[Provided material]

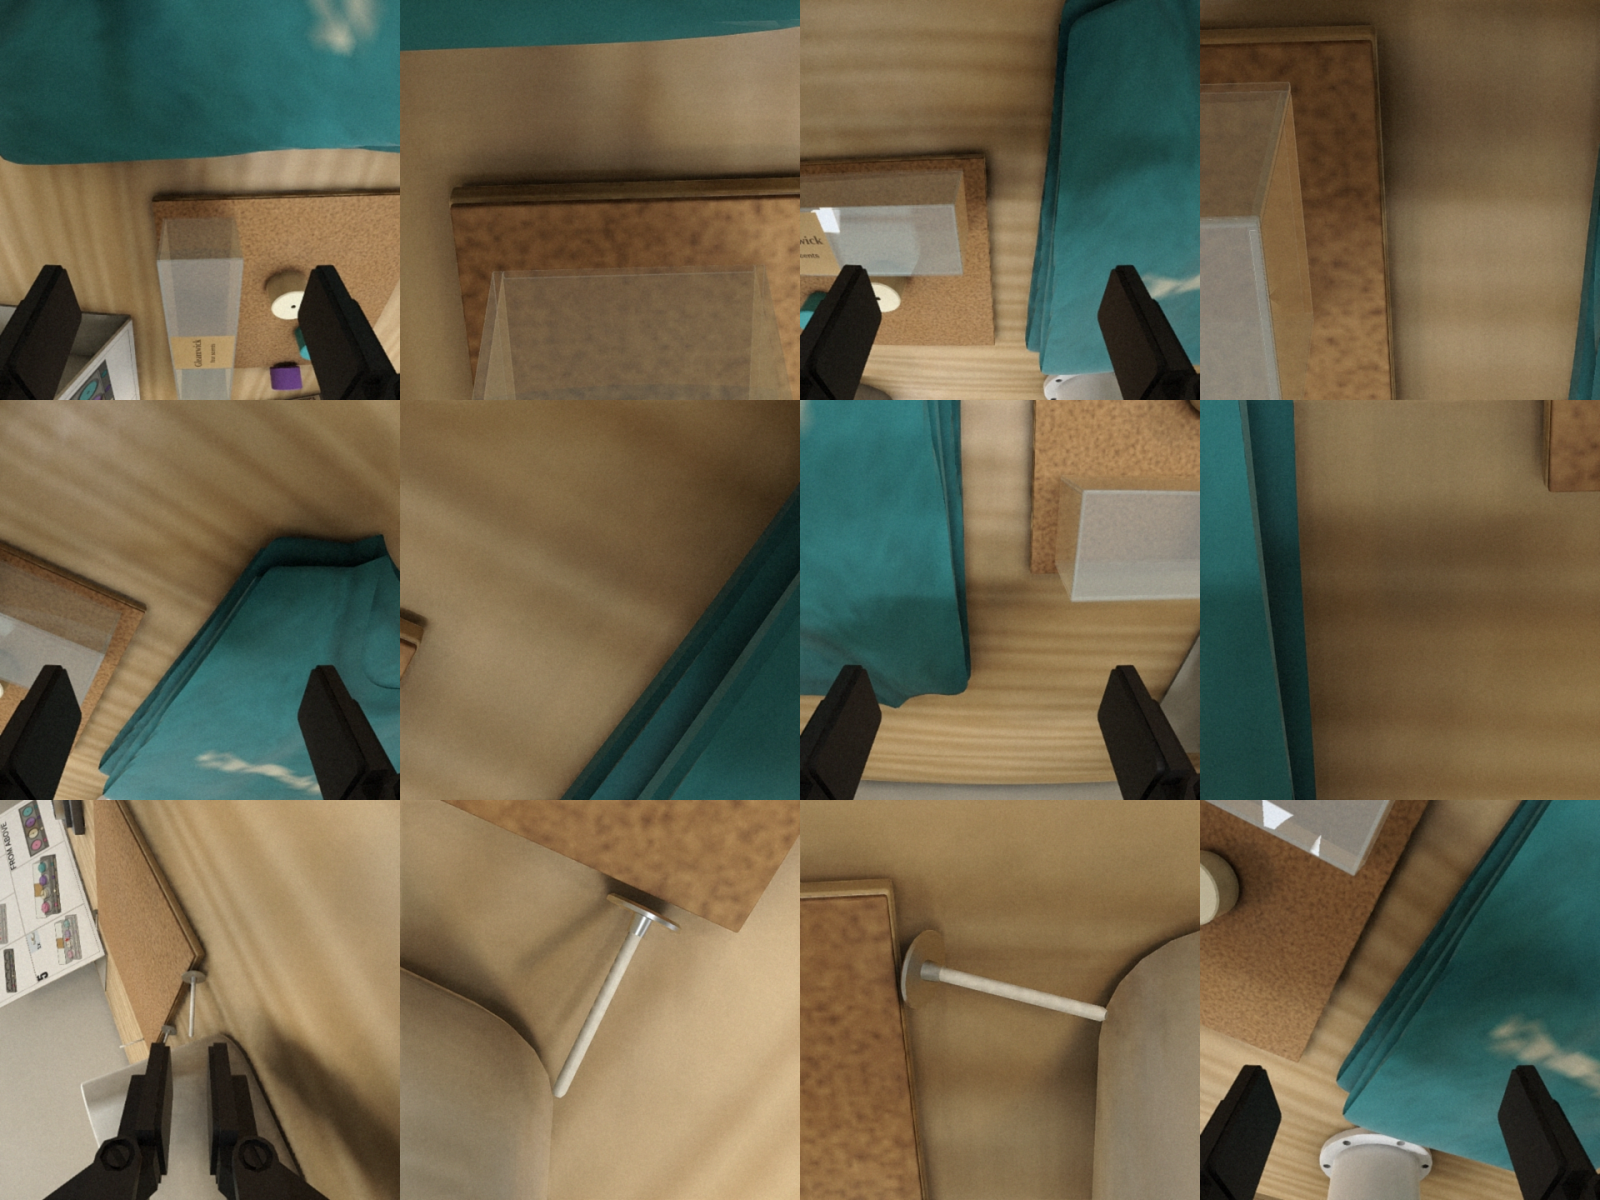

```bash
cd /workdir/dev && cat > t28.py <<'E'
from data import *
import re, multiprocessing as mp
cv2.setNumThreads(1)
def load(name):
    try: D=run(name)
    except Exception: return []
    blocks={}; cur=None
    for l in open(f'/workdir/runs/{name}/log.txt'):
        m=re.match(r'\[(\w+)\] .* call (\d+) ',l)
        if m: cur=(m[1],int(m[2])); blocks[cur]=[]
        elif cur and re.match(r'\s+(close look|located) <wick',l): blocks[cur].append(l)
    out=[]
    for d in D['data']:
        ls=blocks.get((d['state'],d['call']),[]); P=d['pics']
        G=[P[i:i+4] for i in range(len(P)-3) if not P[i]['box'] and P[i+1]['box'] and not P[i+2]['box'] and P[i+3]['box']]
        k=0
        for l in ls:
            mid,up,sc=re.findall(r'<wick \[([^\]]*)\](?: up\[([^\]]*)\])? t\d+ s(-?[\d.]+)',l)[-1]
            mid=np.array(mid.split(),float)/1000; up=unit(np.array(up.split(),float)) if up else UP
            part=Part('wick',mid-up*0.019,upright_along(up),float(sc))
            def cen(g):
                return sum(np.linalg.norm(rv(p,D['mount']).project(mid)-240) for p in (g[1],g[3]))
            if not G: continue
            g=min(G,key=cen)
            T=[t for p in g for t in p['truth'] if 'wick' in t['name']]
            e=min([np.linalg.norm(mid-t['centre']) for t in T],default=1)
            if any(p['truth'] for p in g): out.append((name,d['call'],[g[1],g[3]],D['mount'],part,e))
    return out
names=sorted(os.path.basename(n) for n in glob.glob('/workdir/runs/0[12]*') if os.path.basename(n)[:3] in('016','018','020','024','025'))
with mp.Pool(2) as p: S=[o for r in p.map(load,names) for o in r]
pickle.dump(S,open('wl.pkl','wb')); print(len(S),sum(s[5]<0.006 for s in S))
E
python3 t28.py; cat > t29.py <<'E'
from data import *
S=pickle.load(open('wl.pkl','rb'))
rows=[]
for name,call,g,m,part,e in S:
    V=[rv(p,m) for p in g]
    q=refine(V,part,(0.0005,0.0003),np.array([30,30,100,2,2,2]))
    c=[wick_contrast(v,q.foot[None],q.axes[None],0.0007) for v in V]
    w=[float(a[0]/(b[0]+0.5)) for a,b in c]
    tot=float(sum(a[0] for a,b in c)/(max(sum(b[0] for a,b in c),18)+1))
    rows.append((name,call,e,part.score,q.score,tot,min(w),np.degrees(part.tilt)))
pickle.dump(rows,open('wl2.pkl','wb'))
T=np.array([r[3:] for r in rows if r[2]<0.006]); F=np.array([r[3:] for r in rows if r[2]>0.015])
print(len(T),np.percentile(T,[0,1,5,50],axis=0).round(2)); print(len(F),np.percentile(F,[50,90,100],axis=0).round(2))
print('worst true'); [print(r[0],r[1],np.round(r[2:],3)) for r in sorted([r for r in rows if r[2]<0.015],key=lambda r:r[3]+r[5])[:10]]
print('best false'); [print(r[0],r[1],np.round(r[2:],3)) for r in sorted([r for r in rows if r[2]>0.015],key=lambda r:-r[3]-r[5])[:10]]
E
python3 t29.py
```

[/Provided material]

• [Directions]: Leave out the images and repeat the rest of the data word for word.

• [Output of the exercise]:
```bash
cd /workdir/dev && cat > t28.py <<'E'
from data import *
import re, multiprocessing as mp
cv2.setNumThreads(1)
def load(name):
    try: D=run(name)
    except Exception: return []
    blocks={}; cur=None
    for l in open(f'/workdir/runs/{name}/log.txt'):
        m=re.match(r'\[(\w+)\] .* call (\d+) ',l)
        if m: cur=(m[1],int(m[2])); blocks[cur]=[]
        elif cur and re.match(r'\s+(close look|located) <wick',l): blocks[cur].append(l)
    out=[]
    for d in D['data']:
        ls=blocks.get((d['state'],d['call']),[]); P=d['pics']
        G=[P[i:i+4] for i in range(len(P)-3) if not P[i]['box'] and P[i+1]['box'] and not P[i+2]['box'] and P[i+3]['box']]
        k=0
        for l in ls:
            mid,up,sc=re.findall(r'<wick \[([^\]]*)\](?: up\[([^\]]*)\])? t\d+ s(-?[\d.]+)',l)[-1]
            mid=np.array(mid.split(),float)/1000; up=unit(np.array(up.split(),float)) if up else UP
            part=Part('wick',mid-up*0.019,upright_along(up),float(sc))
            def cen(g):
                return sum(np.linalg.norm(rv(p,D['mount']).project(mid)-240) for p in (g[1],g[3]))
            if not G: continue
            g=min(G,key=cen)
            T=[t for p in g for t in p['truth'] if 'wick' in t['name']]
            e=min([np.linalg.norm(mid-t['centre']) for t in T],default=1)
            if any(p['truth'] for p in g): out.append((name,d['call'],[g[1],g[3]],D['mount'],part,e))
    return out
names=sorted(os.path.basename(n) for n in glob.glob('/workdir/runs/0[12]*') if os.path.basename(n)[:3] in('016','018','020','024','025'))
with mp.Pool(2) as p: S=[o for r in p.map(load,names) for o in r]
pickle.dump(S,open('wl.pkl','wb')); print(len(S),sum(s[5]<0.006 for s in S))
E
python3 t28.py; cat > t29.py <<'E'
from data import *
S=pickle.load(open('wl.pkl','rb'))
rows=[]
for name,call,g,m,part,e in S:
    V=[rv(p,m) for p in g]
    q=refine(V,part,(0.0005,0.0003),np.array([30,30,100,2,2,2]))
    c=[wick_contrast(v,q.foot[None],q.axes[None],0.0007) for v in V]
    w=[float(a[0]/(b[0]+0.5)) for a,b in c]
    tot=float(sum(a[0] for a,b in c)/(max(sum(b[0] for a,b in c),18)+1))
    rows.append((name,call,e,part.score,q.score,tot,min(w),np.degrees(part.tilt)))
pickle.dump(rows,open('wl2.pkl','wb'))
T=np.array([r[3:] for r in rows if r[2]<0.006]); F=np.array([r[3:] for r in rows if r[2]>0.015])
print(len(T),np.percentile(T,[0,1,5,50],axis=0).round(2)); print(len(F),np.percentile(F,[50,90,100],axis=0).round(2))
print('worst true'); [print(r[0],r[1],np.round(r[2:],3)) for r in sorted([r for r in rows if r[2]<0.015],key=lambda r:r[3]+r[5])[:10]]
print('best false'); [print(r[0],r[1],np.round(r[2:],3)) for r in sorted([r for r in rows if r[2]>0.015],key=lambda r:-r[3]-r[5])[:10]]
E
python3 t29.py
```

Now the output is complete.